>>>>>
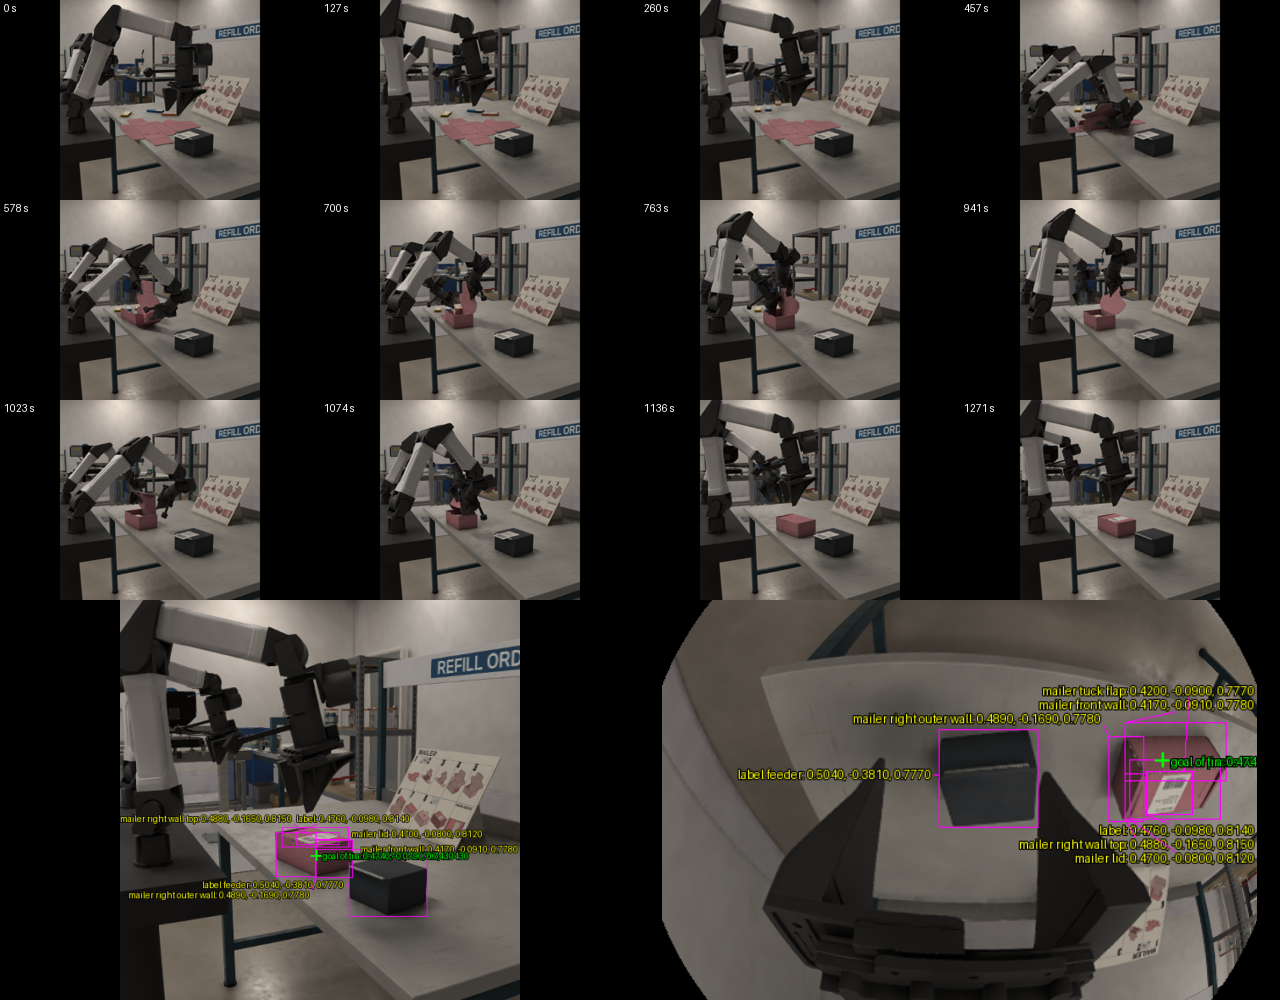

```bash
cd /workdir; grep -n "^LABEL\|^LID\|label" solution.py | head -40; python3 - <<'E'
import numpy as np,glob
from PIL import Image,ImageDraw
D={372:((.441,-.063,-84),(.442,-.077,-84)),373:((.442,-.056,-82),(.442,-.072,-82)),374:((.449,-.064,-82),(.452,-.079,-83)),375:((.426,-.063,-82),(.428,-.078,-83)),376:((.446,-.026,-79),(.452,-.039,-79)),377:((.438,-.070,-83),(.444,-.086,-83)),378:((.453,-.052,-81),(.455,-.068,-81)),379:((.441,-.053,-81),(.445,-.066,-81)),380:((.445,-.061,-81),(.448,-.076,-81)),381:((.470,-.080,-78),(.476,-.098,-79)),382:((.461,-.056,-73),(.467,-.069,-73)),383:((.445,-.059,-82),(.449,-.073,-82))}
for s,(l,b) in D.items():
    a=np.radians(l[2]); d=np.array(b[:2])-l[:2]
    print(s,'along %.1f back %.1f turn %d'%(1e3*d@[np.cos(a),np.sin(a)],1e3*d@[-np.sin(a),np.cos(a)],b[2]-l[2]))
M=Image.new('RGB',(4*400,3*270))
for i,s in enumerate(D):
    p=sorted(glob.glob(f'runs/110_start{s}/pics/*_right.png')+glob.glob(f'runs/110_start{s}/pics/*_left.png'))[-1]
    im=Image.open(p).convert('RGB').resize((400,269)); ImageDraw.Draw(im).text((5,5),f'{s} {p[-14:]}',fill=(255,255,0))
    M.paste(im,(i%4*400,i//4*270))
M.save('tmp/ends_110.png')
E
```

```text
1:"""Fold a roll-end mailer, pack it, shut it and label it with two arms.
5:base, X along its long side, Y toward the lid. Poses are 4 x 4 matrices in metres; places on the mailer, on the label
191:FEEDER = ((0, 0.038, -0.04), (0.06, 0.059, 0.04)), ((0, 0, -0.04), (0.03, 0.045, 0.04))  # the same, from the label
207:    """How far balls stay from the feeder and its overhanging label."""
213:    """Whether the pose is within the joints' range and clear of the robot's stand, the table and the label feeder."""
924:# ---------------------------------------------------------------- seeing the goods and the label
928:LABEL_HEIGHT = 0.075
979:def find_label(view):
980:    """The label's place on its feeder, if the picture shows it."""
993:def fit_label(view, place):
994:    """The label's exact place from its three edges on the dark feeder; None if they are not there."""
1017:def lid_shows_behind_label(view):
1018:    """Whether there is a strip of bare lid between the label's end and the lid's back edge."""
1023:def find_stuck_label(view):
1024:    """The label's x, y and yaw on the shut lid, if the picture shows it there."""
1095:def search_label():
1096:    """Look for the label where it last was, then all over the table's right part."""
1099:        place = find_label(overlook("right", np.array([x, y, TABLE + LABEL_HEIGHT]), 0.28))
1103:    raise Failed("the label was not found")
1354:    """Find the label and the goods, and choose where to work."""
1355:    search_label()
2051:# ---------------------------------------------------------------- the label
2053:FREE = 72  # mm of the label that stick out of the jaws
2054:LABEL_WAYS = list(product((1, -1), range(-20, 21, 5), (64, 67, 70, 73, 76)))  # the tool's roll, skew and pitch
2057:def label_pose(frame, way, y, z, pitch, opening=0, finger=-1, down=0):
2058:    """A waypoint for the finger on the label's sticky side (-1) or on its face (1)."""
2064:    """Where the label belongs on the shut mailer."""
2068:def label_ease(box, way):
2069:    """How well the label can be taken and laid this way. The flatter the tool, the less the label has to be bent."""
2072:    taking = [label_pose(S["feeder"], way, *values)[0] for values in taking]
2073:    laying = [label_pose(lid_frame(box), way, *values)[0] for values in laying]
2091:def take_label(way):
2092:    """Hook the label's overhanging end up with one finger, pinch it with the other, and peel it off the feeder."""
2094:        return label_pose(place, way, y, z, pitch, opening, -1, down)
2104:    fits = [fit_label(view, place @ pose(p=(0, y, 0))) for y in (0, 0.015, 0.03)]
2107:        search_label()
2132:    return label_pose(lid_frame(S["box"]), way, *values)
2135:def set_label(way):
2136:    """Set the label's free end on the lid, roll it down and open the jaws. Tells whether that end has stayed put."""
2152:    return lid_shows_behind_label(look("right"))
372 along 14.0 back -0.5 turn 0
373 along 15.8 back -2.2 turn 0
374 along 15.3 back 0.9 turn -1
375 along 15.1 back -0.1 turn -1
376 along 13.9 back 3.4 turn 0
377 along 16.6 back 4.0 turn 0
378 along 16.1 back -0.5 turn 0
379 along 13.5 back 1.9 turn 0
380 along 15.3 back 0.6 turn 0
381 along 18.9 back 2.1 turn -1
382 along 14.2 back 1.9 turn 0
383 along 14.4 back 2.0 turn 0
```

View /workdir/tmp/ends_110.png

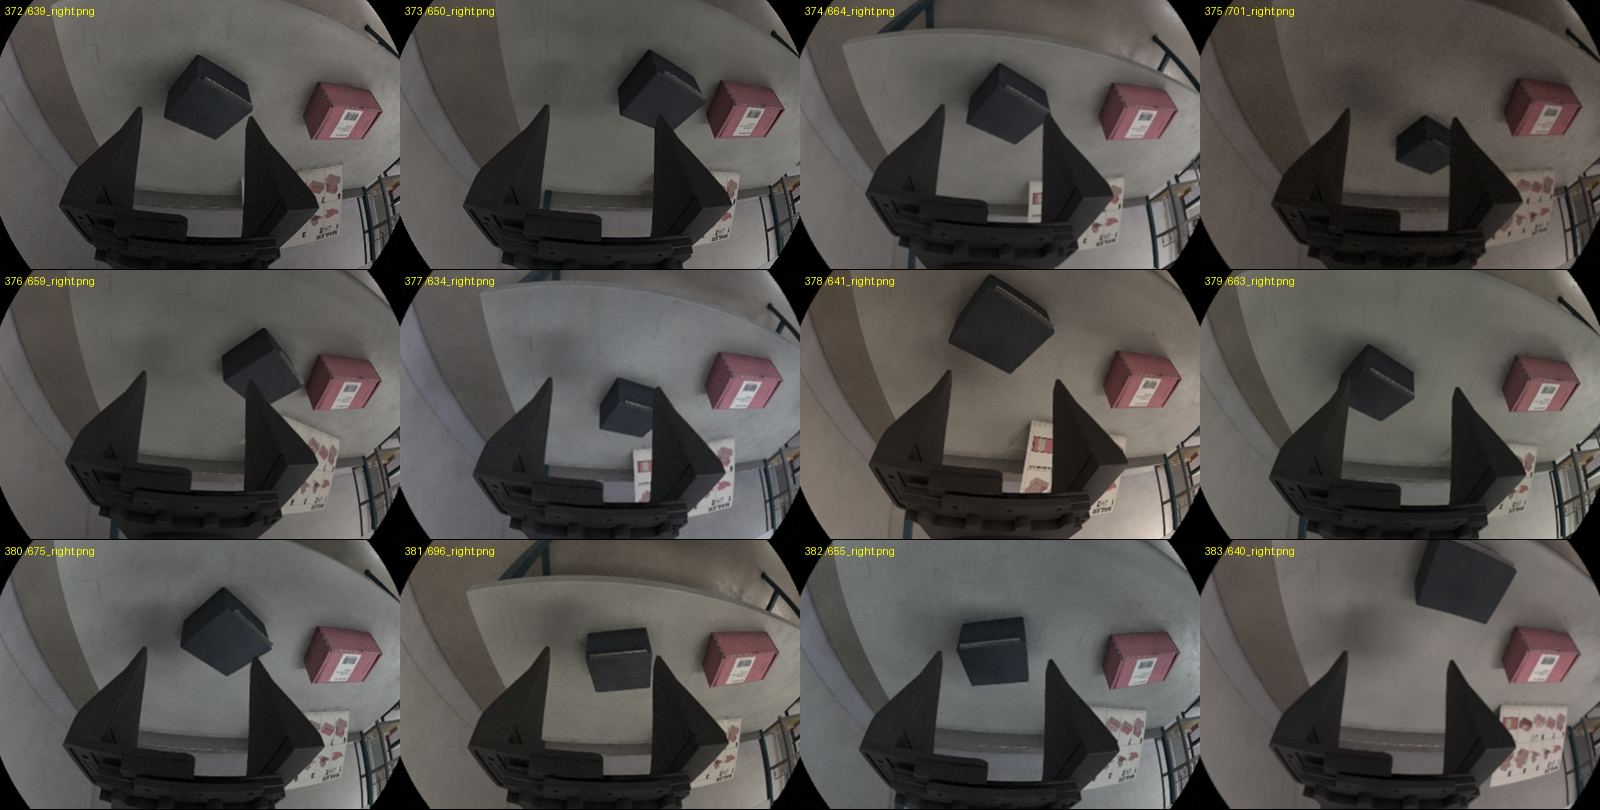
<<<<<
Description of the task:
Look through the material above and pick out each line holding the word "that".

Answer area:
2053:FREE = 72  # mm of the label that stick out of the jaws
2136:    """Set the label's free end on the lid, roll it down and open the jaws. Tells whether that end has stayed put."""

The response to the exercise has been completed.